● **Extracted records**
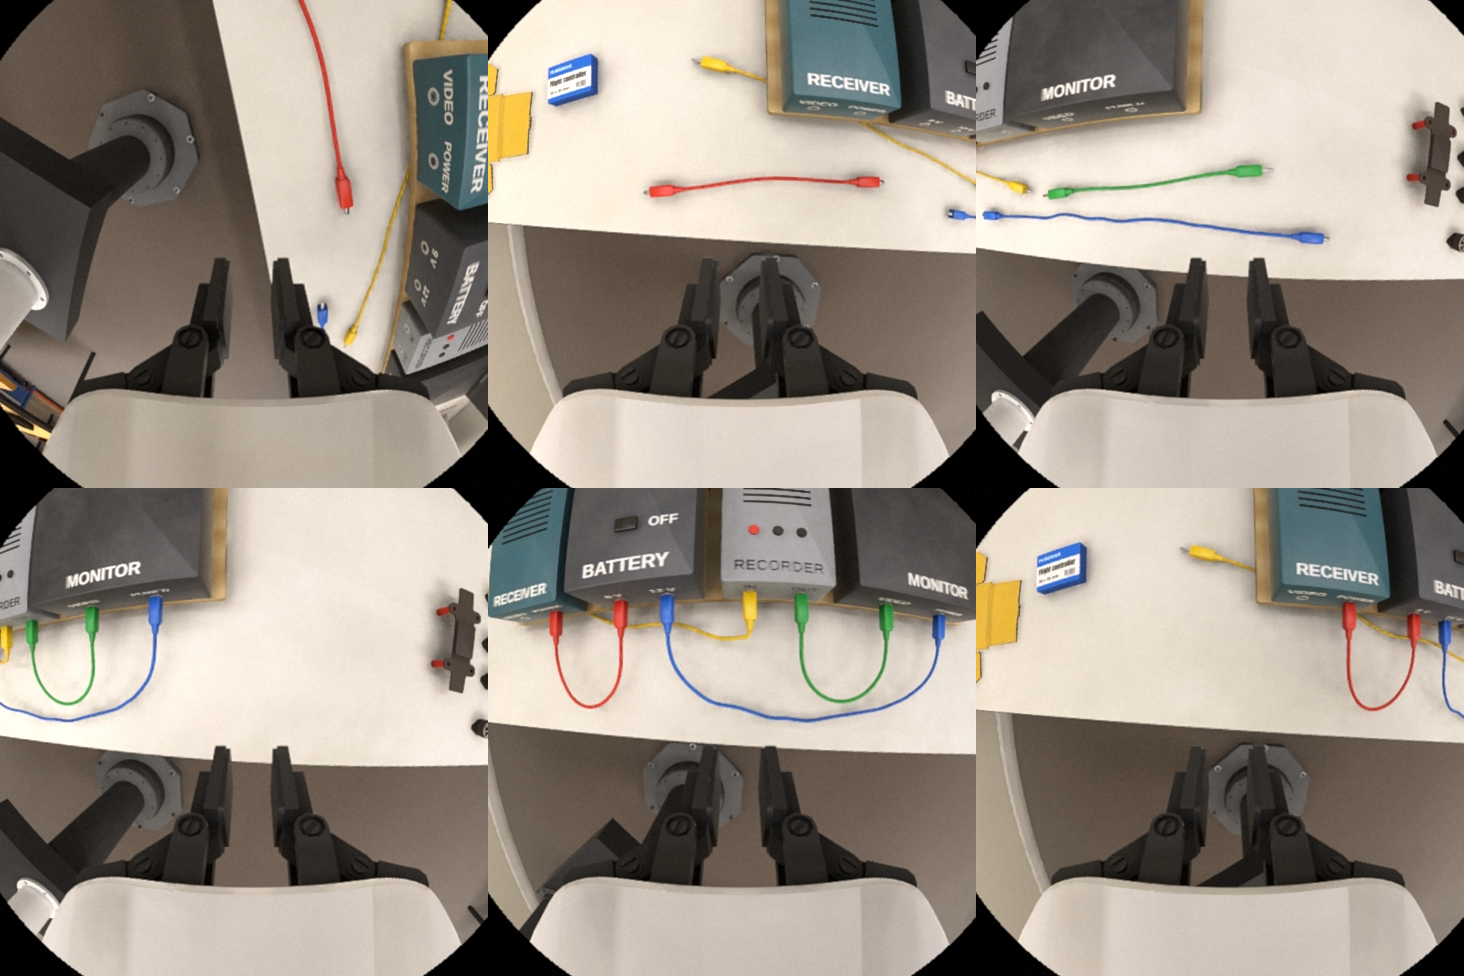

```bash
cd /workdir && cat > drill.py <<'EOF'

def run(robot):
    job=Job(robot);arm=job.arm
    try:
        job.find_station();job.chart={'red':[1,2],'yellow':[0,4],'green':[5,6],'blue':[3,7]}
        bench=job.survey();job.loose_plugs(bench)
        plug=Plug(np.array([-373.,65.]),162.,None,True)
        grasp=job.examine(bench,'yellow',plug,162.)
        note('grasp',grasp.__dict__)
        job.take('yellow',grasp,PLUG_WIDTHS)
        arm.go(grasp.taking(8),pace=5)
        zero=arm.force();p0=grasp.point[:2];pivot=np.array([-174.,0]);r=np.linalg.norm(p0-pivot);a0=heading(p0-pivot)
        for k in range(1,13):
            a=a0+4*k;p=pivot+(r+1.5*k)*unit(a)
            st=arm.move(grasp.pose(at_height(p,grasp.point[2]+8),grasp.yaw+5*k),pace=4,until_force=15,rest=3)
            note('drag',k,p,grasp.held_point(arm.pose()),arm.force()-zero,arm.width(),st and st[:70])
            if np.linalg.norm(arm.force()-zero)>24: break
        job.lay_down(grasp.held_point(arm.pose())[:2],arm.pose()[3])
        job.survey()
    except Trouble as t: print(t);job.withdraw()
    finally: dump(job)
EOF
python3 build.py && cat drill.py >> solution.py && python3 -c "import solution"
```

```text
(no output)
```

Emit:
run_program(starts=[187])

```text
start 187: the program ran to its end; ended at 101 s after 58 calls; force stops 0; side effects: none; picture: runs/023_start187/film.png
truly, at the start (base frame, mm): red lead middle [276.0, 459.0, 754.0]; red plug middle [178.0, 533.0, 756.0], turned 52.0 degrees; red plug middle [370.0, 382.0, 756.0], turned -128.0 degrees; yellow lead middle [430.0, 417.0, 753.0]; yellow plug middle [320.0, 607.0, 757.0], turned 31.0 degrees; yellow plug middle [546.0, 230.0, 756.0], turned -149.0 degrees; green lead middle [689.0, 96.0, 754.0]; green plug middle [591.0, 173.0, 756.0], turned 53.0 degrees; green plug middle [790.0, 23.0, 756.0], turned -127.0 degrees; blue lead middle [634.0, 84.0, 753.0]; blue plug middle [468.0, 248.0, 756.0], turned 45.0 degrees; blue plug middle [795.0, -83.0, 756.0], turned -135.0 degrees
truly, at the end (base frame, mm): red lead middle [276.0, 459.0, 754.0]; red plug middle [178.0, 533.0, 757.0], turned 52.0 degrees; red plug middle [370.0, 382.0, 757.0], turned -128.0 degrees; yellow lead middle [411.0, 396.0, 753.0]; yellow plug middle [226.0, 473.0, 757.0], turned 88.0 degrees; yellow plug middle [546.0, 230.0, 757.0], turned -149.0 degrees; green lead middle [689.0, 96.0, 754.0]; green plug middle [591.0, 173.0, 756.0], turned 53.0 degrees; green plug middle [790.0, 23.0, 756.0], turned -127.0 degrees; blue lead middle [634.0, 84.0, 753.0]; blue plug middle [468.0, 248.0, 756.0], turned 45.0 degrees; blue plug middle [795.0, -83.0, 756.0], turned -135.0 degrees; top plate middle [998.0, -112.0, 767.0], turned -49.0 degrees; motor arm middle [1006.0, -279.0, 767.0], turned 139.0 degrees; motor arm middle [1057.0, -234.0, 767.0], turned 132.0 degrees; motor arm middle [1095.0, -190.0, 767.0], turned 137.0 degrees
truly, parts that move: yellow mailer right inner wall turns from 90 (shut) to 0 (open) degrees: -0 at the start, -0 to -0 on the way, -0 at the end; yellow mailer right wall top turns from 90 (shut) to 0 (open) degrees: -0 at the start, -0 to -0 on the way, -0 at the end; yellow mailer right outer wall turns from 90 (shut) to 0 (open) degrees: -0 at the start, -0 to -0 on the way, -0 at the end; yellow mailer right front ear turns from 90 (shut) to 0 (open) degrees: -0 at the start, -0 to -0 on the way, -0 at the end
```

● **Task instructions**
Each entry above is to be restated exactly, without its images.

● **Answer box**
```bash
cd /workdir && cat > drill.py <<'EOF'

def run(robot):
    job=Job(robot);arm=job.arm
    try:
        job.find_station();job.chart={'red':[1,2],'yellow':[0,4],'green':[5,6],'blue':[3,7]}
        bench=job.survey();job.loose_plugs(bench)
        plug=Plug(np.array([-373.,65.]),162.,None,True)
        grasp=job.examine(bench,'yellow',plug,162.)
        note('grasp',grasp.__dict__)
        job.take('yellow',grasp,PLUG_WIDTHS)
        arm.go(grasp.taking(8),pace=5)
        zero=arm.force();p0=grasp.point[:2];pivot=np.array([-174.,0]);r=np.linalg.norm(p0-pivot);a0=heading(p0-pivot)
        for k in range(1,13):
            a=a0+4*k;p=pivot+(r+1.5*k)*unit(a)
            st=arm.move(grasp.pose(at_height(p,grasp.point[2]+8),grasp.yaw+5*k),pace=4,until_force=15,rest=3)
            note('drag',k,p,grasp.held_point(arm.pose()),arm.force()-zero,arm.width(),st and st[:70])
            if np.linalg.norm(arm.force()-zero)>24: break
        job.lay_down(grasp.held_point(arm.pose())[:2],arm.pose()[3])
        job.survey()
    except Trouble as t: print(t);job.withdraw()
    finally: dump(job)
EOF
python3 build.py && cat drill.py >> solution.py && python3 -c "import solution"
```

```text
(no output)
```

Emit:
run_program(starts=[187])

```text
start 187: the program ran to its end; ended at 101 s after 58 calls; force stops 0; side effects: none; picture: runs/023_start187/film.png
truly, at the start (base frame, mm): red lead middle [276.0, 459.0, 754.0]; red plug middle [178.0, 533.0, 756.0], turned 52.0 degrees; red plug middle [370.0, 382.0, 756.0], turned -128.0 degrees; yellow lead middle [430.0, 417.0, 753.0]; yellow plug middle [320.0, 607.0, 757.0], turned 31.0 degrees; yellow plug middle [546.0, 230.0, 756.0], turned -149.0 degrees; green lead middle [689.0, 96.0, 754.0]; green plug middle [591.0, 173.0, 756.0], turned 53.0 degrees; green plug middle [790.0, 23.0, 756.0], turned -127.0 degrees; blue lead middle [634.0, 84.0, 753.0]; blue plug middle [468.0, 248.0, 756.0], turned 45.0 degrees; blue plug middle [795.0, -83.0, 756.0], turned -135.0 degrees
truly, at the end (base frame, mm): red lead middle [276.0, 459.0, 754.0]; red plug middle [178.0, 533.0, 757.0], turned 52.0 degrees; red plug middle [370.0, 382.0, 757.0], turned -128.0 degrees; yellow lead middle [411.0, 396.0, 753.0]; yellow plug middle [226.0, 473.0, 757.0], turned 88.0 degrees; yellow plug middle [546.0, 230.0, 757.0], turned -149.0 degrees; green lead middle [689.0, 96.0, 754.0]; green plug middle [591.0, 173.0, 756.0], turned 53.0 degrees; green plug middle [790.0, 23.0, 756.0], turned -127.0 degrees; blue lead middle [634.0, 84.0, 753.0]; blue plug middle [468.0, 248.0, 756.0], turned 45.0 degrees; blue plug middle [795.0, -83.0, 756.0], turned -135.0 degrees; top plate middle [998.0, -112.0, 767.0], turned -49.0 degrees; motor arm middle [1006.0, -279.0, 767.0], turned 139.0 degrees; motor arm middle [1057.0, -234.0, 767.0], turned 132.0 degrees; motor arm middle [1095.0, -190.0, 767.0], turned 137.0 degrees
truly, parts that move: yellow mailer right inner wall turns from 90 (shut) to 0 (open) degrees: -0 at the start, -0 to -0 on the way, -0 at the end; yellow mailer right wall top turns from 90 (shut) to 0 (open) degrees: -0 at the start, -0 to -0 on the way, -0 at the end; yellow mailer right outer wall turns from 90 (shut) to 0 (open) degrees: -0 at the start, -0 to -0 on the way, -0 at the end; yellow mailer right front ear turns from 90 (shut) to 0 (open) degrees: -0 at the start, -0 to -0 on the way, -0 at the end
```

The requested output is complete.